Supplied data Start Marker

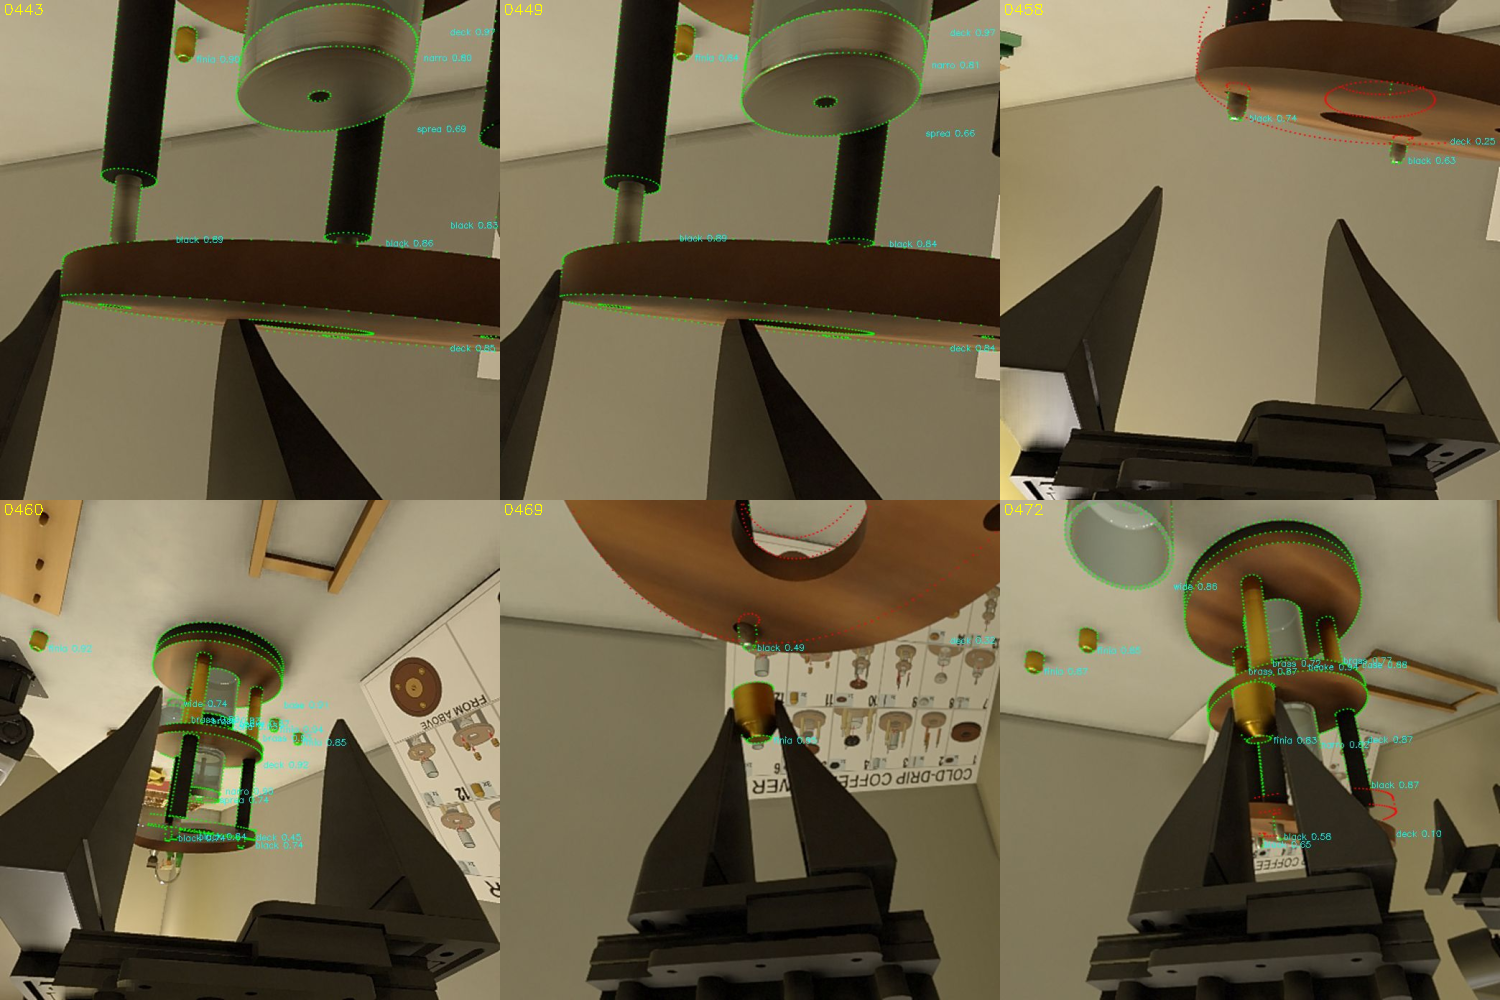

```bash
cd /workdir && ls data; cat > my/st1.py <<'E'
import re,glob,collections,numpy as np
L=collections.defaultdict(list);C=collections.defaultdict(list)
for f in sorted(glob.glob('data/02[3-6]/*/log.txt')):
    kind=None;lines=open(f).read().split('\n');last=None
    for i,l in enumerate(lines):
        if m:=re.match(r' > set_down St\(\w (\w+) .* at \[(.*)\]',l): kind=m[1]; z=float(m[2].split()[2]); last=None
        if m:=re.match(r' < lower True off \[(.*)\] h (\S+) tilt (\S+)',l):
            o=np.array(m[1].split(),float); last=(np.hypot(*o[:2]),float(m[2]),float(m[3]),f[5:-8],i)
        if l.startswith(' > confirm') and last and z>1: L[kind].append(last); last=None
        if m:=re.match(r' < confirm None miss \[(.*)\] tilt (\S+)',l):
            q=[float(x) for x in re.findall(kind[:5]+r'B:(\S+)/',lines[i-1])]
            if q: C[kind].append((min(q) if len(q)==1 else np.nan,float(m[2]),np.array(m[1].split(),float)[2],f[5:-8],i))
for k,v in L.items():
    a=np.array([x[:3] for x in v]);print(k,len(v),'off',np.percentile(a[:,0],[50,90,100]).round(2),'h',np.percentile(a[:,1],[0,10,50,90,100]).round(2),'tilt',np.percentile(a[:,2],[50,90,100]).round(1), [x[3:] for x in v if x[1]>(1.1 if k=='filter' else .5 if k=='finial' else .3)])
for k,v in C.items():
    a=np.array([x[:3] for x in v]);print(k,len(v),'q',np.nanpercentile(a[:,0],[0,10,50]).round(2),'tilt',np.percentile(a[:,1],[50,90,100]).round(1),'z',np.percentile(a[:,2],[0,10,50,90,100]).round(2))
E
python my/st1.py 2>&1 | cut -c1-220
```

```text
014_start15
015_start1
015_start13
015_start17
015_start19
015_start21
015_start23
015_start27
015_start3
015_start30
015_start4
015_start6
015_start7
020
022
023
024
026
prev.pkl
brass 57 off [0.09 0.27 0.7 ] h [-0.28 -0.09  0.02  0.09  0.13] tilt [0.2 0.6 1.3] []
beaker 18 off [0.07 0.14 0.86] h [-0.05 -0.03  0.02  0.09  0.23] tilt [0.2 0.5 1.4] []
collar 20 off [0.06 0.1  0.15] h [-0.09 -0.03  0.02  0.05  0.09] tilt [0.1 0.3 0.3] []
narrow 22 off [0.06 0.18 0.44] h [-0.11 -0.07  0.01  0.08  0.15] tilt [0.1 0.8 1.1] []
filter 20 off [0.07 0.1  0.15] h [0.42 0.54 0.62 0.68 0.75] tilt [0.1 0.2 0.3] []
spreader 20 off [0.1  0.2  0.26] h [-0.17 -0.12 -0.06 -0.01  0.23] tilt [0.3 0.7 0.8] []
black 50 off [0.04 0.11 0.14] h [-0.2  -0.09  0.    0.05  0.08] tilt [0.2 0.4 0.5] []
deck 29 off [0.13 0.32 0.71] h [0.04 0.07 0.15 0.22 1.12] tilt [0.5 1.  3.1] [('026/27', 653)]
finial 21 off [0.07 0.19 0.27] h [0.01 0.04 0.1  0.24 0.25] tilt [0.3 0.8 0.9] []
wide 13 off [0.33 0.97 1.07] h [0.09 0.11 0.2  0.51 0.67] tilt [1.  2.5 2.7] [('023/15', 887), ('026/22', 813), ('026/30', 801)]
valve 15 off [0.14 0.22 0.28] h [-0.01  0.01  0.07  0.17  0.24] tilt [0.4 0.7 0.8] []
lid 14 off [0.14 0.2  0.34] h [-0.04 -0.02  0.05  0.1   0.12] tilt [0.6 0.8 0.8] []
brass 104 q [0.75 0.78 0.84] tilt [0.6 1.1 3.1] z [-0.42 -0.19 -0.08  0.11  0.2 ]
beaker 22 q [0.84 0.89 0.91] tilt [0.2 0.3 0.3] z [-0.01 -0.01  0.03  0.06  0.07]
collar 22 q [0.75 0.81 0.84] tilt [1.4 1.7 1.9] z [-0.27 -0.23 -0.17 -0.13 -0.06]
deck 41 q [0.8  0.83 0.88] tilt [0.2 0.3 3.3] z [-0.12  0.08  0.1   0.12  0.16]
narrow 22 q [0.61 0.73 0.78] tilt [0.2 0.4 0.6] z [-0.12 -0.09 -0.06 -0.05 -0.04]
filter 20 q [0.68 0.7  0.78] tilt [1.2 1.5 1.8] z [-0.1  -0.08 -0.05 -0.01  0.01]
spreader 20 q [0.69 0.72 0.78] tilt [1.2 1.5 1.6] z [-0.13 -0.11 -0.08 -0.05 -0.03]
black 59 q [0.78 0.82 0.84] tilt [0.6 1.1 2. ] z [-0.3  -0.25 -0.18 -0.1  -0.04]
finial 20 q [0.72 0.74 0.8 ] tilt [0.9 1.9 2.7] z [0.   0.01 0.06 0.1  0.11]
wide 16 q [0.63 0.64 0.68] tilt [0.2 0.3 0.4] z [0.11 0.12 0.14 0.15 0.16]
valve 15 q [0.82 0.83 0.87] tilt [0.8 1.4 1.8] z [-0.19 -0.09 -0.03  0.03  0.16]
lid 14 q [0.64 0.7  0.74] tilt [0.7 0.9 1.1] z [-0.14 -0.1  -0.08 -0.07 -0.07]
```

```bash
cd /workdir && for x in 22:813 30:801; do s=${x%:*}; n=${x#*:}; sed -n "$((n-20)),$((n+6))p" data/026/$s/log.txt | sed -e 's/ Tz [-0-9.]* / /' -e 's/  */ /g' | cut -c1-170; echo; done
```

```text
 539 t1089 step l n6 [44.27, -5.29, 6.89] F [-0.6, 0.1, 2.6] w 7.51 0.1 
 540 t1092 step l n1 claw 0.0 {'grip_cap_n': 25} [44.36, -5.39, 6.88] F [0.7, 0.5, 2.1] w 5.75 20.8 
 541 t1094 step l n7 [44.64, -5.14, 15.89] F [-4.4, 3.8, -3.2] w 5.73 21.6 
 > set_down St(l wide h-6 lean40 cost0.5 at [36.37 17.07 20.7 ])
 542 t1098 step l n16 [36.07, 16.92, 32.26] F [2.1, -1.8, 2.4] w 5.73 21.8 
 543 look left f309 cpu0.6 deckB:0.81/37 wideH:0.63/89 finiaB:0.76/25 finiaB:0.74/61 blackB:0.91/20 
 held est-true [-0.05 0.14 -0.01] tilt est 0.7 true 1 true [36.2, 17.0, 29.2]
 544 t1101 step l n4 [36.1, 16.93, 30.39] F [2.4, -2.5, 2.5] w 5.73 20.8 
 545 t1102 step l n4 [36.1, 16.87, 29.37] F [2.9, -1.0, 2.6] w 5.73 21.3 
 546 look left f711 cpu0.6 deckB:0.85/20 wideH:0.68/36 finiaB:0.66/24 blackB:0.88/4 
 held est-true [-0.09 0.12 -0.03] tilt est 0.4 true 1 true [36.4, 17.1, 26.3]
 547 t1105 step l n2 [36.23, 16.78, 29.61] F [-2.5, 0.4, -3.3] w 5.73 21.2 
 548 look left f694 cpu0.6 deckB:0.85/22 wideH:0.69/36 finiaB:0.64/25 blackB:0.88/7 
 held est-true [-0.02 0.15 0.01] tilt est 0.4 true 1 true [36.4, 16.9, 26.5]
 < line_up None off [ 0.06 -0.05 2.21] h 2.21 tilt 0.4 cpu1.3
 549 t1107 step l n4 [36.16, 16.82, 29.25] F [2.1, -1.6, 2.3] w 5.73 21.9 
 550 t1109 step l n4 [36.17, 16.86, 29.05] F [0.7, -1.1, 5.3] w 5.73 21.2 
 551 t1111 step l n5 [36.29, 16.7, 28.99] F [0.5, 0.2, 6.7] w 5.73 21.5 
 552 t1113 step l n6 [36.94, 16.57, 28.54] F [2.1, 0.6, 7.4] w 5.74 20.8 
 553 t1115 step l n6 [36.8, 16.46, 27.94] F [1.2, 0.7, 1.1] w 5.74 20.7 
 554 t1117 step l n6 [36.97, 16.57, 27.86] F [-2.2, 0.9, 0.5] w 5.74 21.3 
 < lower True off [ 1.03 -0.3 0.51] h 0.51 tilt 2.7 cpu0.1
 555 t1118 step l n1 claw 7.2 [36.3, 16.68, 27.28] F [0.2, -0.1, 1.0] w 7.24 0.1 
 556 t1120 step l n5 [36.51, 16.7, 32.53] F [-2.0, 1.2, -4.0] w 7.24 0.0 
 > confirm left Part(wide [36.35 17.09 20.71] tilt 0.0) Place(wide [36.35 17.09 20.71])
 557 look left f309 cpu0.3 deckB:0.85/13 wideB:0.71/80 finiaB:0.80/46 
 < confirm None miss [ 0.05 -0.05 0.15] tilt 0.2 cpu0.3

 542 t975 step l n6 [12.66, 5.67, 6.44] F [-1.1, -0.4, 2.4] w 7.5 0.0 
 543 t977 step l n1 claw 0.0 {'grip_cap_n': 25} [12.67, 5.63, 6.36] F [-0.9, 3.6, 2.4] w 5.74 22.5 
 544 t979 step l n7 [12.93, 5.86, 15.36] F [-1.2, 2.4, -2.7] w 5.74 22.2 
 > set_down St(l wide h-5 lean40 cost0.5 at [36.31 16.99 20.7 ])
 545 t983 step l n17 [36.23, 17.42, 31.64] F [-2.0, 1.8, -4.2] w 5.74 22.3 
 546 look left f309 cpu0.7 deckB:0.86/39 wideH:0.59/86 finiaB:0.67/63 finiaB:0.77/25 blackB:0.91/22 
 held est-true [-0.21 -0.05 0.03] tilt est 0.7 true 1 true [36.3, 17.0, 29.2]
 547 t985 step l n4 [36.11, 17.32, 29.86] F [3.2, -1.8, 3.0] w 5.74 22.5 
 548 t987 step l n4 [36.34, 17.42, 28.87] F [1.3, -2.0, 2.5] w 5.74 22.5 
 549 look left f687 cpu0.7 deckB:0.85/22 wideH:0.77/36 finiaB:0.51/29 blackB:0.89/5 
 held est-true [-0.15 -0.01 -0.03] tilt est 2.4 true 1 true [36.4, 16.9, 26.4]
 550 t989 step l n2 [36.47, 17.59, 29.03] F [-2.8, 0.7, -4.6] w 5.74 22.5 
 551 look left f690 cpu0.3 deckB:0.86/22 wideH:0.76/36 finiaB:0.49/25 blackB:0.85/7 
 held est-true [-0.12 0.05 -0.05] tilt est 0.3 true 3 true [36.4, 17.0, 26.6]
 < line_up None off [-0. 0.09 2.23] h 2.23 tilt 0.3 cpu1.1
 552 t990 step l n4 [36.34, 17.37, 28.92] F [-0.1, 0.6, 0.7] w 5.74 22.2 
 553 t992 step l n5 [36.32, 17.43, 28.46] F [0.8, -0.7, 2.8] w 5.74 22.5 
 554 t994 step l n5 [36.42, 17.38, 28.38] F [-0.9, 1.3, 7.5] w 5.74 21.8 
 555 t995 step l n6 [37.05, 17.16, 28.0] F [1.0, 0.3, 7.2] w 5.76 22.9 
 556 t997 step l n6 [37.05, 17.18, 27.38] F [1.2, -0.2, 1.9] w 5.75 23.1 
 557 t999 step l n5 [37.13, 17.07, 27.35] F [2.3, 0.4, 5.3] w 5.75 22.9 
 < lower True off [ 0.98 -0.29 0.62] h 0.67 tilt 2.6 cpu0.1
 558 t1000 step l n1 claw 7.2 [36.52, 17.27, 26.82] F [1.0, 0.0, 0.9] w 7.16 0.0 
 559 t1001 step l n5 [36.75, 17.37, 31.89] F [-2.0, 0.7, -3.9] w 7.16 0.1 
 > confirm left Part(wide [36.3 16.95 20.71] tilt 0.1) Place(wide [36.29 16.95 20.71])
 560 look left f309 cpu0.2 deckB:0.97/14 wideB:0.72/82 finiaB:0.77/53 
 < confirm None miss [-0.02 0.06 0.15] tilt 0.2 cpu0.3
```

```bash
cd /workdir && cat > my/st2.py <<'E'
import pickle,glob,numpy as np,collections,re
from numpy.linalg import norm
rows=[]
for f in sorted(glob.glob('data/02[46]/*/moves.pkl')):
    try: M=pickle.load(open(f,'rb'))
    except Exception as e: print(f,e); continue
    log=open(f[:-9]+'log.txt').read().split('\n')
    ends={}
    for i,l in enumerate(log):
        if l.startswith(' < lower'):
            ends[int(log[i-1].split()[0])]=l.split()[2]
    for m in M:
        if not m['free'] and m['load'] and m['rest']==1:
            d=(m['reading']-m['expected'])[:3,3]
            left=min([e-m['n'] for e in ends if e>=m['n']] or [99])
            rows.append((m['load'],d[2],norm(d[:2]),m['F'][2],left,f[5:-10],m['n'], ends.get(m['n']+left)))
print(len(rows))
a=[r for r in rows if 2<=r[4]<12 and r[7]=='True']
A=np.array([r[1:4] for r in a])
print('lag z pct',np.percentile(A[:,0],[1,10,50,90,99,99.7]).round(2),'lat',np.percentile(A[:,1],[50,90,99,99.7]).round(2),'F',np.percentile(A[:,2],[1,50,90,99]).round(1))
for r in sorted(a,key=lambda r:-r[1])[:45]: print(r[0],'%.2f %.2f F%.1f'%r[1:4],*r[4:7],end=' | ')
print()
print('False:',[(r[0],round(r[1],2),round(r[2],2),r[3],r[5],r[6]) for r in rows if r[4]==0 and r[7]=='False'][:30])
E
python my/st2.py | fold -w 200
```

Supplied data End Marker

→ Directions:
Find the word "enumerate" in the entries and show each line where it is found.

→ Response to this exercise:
    for i,l in enumerate(lines):
    for i,l in enumerate(log):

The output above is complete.